On Thursday, Hank Poitras and John Keller publicly circulated a video of themselves viewing subscription-based sexual content involving Jesse Bailey and his wife.

The content in question involves legal, consensual activity between adults. The content Poitras and Keller shared without consent exists behind a paid platform called OnlyFans, which requires contractual agreement and payment to access and is restricted from minors through several security steps.

Accessing this content required Mr. Keller and Mr. Poitras to intentionally seek out the content, provide payment, and give their agreement to clear terms and  conditions. Mr. Keller and Mr. Poitras then made another deliberate choice to violate those terms and conditions by recording and publicly distributing someone’s private, protected content.

This was an attempt by Mr. Poitras and Mr. Keller to weaponize what a woman chooses to do with her body. Considering John Keller’s public record of domestic assault, it comes as no surprise that Mr. Keller would be involved with another woman being violated.

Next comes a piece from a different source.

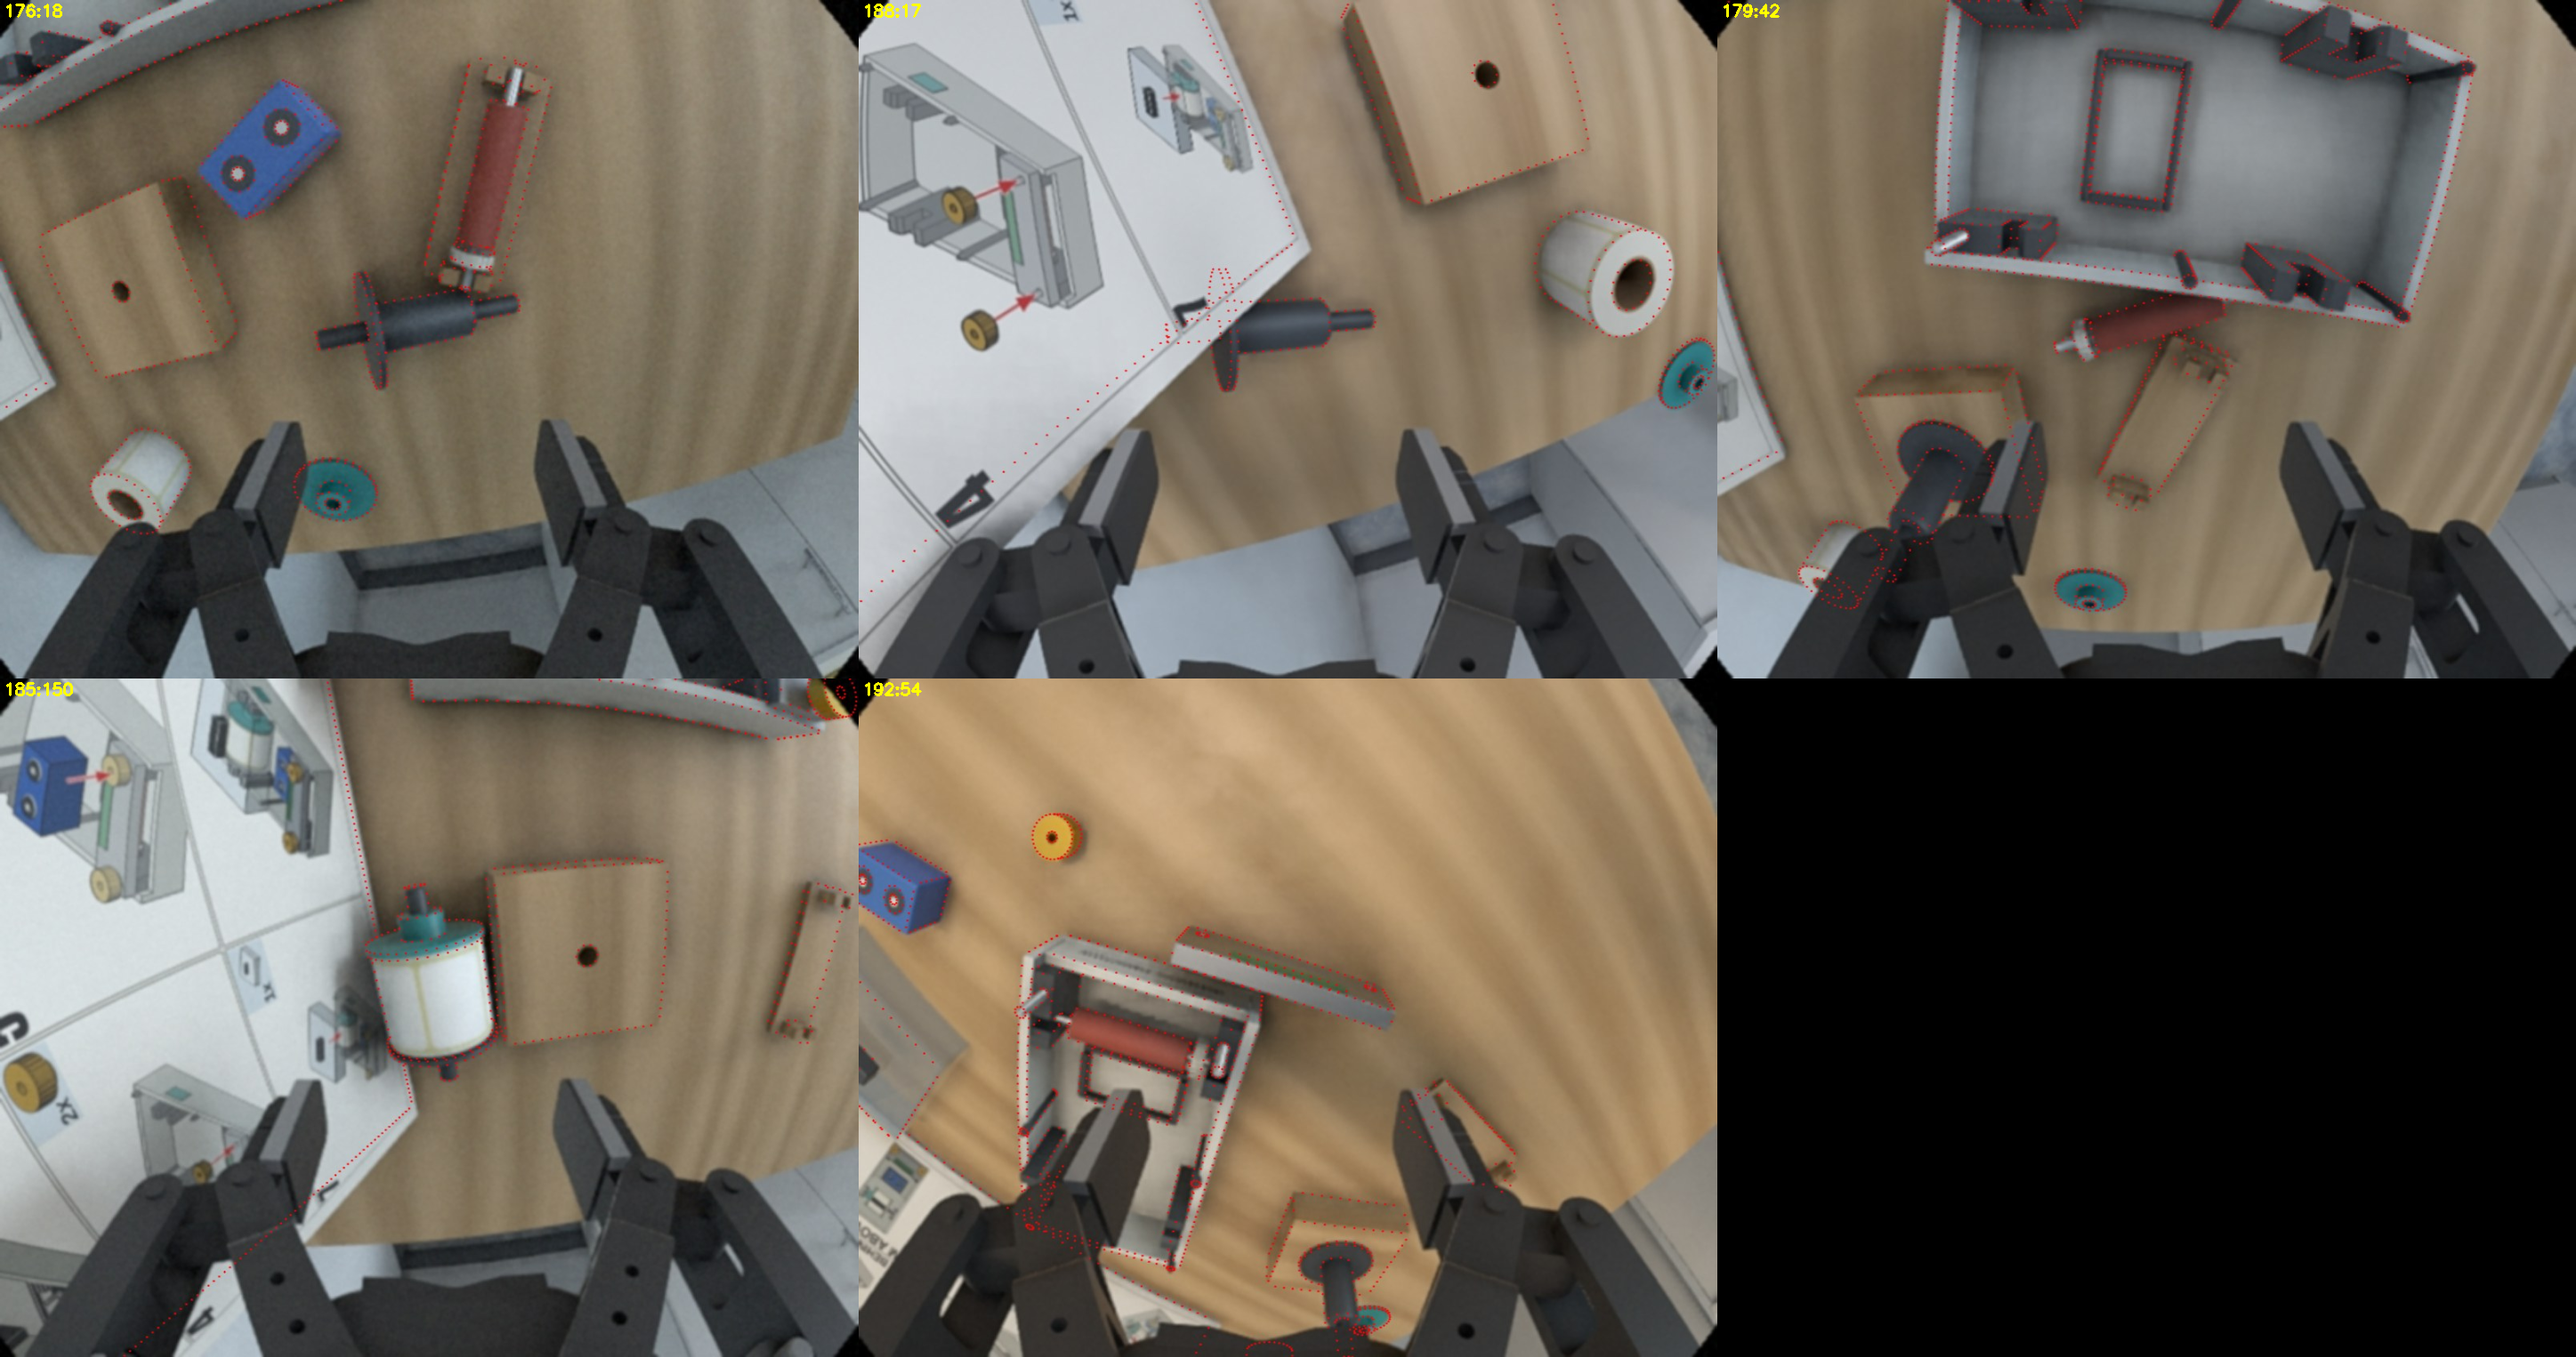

History is filled with examples of women being shamed, exposed and disqualified from public life and community through sexual targeting and shaming.  When men actively seek out a woman’s lawful private sexual expression and then broadcast it for political leverage, that is not about protecting children, public safety or defending community values. It is about humiliation. It is about power. It is about using a woman’s body as a weapon for personal gain.

You may decide that Mr. Bailey’s private life does not align with your expectations of someone in civic service. That is your right as a voter.

But let’s be clear: What Jesse Bailey and his wife engaged in is consensual, legal and private.

School board service is about governance, fiscal stewardship and student outcomes — not what consenting adults do legally in their private lives.

Please do not confuse deliberate public shaming with moral leadership. Do not mistake the exposure of a woman’s private autonomy as public service.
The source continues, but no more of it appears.